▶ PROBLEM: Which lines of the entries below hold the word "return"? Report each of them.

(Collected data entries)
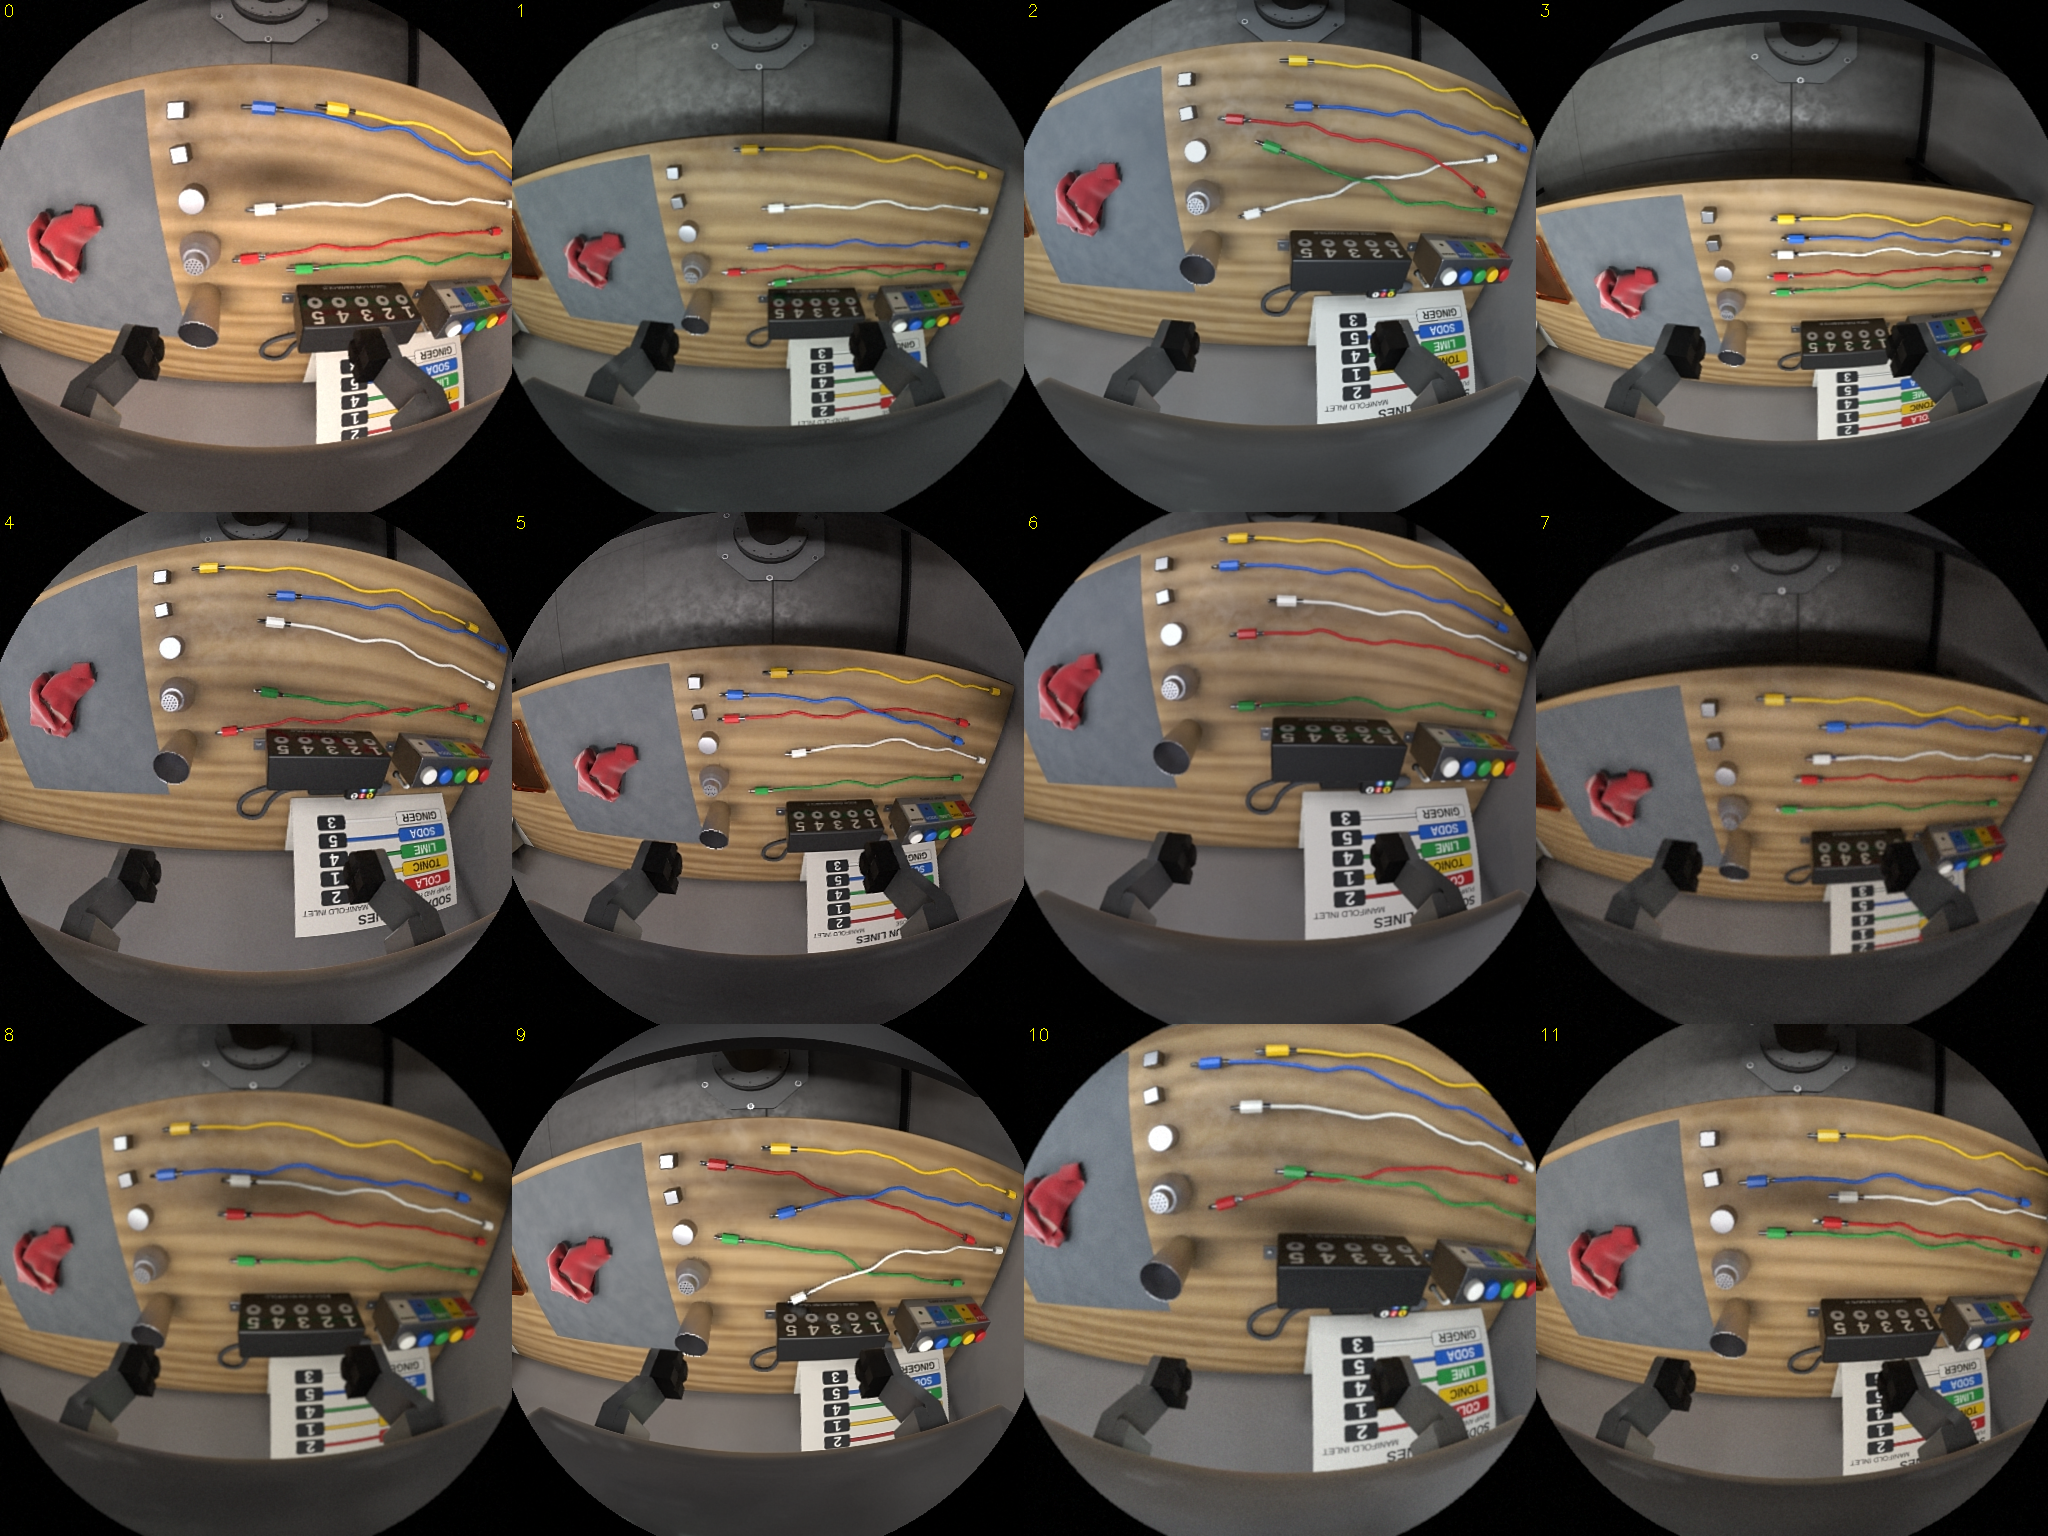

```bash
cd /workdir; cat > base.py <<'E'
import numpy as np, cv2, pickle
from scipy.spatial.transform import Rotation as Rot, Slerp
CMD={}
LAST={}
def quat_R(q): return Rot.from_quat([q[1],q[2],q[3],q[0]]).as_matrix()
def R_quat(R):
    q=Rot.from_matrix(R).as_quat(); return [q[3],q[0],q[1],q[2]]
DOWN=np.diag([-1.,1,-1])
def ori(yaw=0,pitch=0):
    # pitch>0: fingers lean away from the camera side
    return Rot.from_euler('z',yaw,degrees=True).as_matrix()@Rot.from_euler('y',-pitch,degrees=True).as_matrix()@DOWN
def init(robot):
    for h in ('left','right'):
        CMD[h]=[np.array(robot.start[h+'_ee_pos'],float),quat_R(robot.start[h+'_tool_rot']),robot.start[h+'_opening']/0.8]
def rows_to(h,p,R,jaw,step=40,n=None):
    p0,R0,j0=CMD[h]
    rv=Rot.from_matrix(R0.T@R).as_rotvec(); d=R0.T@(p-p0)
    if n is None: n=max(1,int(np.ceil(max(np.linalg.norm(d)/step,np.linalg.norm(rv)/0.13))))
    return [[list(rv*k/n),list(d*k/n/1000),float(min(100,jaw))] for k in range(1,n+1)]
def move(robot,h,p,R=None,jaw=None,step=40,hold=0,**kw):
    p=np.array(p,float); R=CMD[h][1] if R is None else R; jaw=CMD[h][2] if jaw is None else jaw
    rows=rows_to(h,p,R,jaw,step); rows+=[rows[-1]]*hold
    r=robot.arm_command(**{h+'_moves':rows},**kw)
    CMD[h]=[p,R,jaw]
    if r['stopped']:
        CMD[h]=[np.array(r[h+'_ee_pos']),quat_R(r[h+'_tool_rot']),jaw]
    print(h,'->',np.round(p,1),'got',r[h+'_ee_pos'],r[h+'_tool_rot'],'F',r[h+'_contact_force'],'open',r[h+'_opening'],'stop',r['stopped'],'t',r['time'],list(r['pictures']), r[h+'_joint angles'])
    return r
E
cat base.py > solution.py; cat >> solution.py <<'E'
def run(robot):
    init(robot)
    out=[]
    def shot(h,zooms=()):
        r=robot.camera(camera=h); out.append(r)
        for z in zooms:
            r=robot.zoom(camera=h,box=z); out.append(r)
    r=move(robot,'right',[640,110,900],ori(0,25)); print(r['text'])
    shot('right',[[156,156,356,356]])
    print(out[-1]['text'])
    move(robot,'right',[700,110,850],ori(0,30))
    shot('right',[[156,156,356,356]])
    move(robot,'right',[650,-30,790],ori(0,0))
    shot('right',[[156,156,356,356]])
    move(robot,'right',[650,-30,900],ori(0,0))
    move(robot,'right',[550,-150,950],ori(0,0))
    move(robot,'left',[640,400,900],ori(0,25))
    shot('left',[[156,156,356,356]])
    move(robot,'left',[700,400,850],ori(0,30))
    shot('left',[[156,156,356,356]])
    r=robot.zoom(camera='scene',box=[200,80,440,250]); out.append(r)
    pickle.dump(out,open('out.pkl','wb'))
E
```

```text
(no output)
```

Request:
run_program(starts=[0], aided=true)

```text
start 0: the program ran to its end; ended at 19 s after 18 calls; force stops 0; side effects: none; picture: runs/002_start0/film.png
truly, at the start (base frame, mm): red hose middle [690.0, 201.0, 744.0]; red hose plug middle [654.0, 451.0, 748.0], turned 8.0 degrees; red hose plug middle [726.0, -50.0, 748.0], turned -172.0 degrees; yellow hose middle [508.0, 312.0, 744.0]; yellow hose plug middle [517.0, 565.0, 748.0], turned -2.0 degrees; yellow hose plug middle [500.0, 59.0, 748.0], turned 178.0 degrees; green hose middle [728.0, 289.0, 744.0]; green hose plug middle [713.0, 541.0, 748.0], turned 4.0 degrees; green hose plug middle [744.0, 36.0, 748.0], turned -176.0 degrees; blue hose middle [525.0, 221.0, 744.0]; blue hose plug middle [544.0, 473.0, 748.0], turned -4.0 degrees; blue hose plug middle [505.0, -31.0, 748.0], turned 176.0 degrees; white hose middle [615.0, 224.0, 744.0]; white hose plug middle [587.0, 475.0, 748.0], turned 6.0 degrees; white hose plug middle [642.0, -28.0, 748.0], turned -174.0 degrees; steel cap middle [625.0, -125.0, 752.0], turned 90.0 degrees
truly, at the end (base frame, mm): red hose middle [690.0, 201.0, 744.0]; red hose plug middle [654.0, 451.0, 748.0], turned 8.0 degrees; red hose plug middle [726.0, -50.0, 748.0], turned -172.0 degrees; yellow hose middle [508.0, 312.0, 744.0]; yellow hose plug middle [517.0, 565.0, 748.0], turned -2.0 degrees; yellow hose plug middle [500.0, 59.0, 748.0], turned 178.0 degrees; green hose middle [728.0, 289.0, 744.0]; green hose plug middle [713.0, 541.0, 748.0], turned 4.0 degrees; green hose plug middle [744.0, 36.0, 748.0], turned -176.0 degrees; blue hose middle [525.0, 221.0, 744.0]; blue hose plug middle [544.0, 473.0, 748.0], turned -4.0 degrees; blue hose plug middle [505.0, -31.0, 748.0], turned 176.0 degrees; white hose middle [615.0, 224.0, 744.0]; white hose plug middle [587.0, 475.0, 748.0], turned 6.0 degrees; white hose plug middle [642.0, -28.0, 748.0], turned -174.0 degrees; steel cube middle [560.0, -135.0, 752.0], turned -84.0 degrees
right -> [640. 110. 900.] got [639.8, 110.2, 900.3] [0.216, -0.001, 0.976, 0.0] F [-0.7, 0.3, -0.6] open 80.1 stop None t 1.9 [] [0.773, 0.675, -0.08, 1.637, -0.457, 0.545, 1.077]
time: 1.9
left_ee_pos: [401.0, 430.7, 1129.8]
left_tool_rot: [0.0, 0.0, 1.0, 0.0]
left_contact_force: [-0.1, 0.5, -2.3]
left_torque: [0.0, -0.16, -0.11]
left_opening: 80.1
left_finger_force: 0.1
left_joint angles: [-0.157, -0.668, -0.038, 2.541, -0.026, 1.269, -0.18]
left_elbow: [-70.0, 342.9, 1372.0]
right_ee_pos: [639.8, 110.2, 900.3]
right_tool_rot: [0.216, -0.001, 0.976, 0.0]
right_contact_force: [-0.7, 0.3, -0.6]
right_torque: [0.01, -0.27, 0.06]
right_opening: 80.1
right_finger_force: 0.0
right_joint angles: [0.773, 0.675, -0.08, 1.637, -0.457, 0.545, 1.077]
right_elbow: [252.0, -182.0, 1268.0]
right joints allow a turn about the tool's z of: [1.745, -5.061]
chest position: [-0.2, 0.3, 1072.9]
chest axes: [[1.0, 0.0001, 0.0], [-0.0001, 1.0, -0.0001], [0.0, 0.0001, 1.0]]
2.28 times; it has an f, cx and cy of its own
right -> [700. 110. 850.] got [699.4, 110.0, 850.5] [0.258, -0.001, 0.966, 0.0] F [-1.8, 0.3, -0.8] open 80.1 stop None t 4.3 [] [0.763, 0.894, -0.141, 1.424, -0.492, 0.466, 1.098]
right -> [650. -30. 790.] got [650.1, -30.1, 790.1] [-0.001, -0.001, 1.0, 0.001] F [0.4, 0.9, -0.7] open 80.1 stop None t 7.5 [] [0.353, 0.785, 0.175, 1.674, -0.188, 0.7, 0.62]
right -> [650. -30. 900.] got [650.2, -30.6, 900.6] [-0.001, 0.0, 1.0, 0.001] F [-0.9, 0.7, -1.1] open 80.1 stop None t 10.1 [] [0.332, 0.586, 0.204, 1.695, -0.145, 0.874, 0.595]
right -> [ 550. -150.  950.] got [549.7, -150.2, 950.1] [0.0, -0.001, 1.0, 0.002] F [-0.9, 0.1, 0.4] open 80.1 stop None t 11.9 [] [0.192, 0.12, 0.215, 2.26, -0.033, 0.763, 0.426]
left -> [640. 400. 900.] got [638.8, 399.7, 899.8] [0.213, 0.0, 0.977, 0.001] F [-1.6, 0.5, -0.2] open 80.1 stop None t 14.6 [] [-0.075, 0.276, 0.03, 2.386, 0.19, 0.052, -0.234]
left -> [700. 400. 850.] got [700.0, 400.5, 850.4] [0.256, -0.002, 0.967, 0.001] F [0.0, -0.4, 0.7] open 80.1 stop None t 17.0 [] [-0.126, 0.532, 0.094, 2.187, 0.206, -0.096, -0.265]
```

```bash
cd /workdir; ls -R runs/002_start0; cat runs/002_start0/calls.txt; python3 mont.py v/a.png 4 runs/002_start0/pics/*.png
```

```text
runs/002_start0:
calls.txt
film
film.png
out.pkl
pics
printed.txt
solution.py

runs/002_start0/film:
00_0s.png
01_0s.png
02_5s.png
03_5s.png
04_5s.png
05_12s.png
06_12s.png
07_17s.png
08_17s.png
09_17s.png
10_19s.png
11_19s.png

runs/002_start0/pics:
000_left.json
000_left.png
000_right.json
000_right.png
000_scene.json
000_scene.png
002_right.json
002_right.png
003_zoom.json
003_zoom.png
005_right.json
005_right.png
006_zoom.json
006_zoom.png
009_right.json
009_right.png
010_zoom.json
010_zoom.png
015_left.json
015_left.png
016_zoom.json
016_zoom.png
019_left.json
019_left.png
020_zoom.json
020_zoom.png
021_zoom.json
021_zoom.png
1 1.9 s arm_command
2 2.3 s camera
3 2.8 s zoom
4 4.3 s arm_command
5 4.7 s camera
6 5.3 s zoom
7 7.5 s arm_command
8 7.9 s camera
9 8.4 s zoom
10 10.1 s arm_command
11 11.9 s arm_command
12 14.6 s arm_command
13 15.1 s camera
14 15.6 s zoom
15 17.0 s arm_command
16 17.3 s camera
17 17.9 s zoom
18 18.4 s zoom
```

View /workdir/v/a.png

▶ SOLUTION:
def quat_R(q): return Rot.from_quat([q[1],q[2],q[3],q[0]]).as_matrix()
    q=Rot.from_matrix(R).as_quat(); return [q[3],q[0],q[1],q[2]]
    return Rot.from_euler('z',yaw,degrees=True).as_matrix()@Rot.from_euler('y',-pitch,degrees=True).as_matrix()@DOWN
    return [[list(rv*k/n),list(d*k/n/1000),float(min(100,jaw))] for k in range(1,n+1)]
    return r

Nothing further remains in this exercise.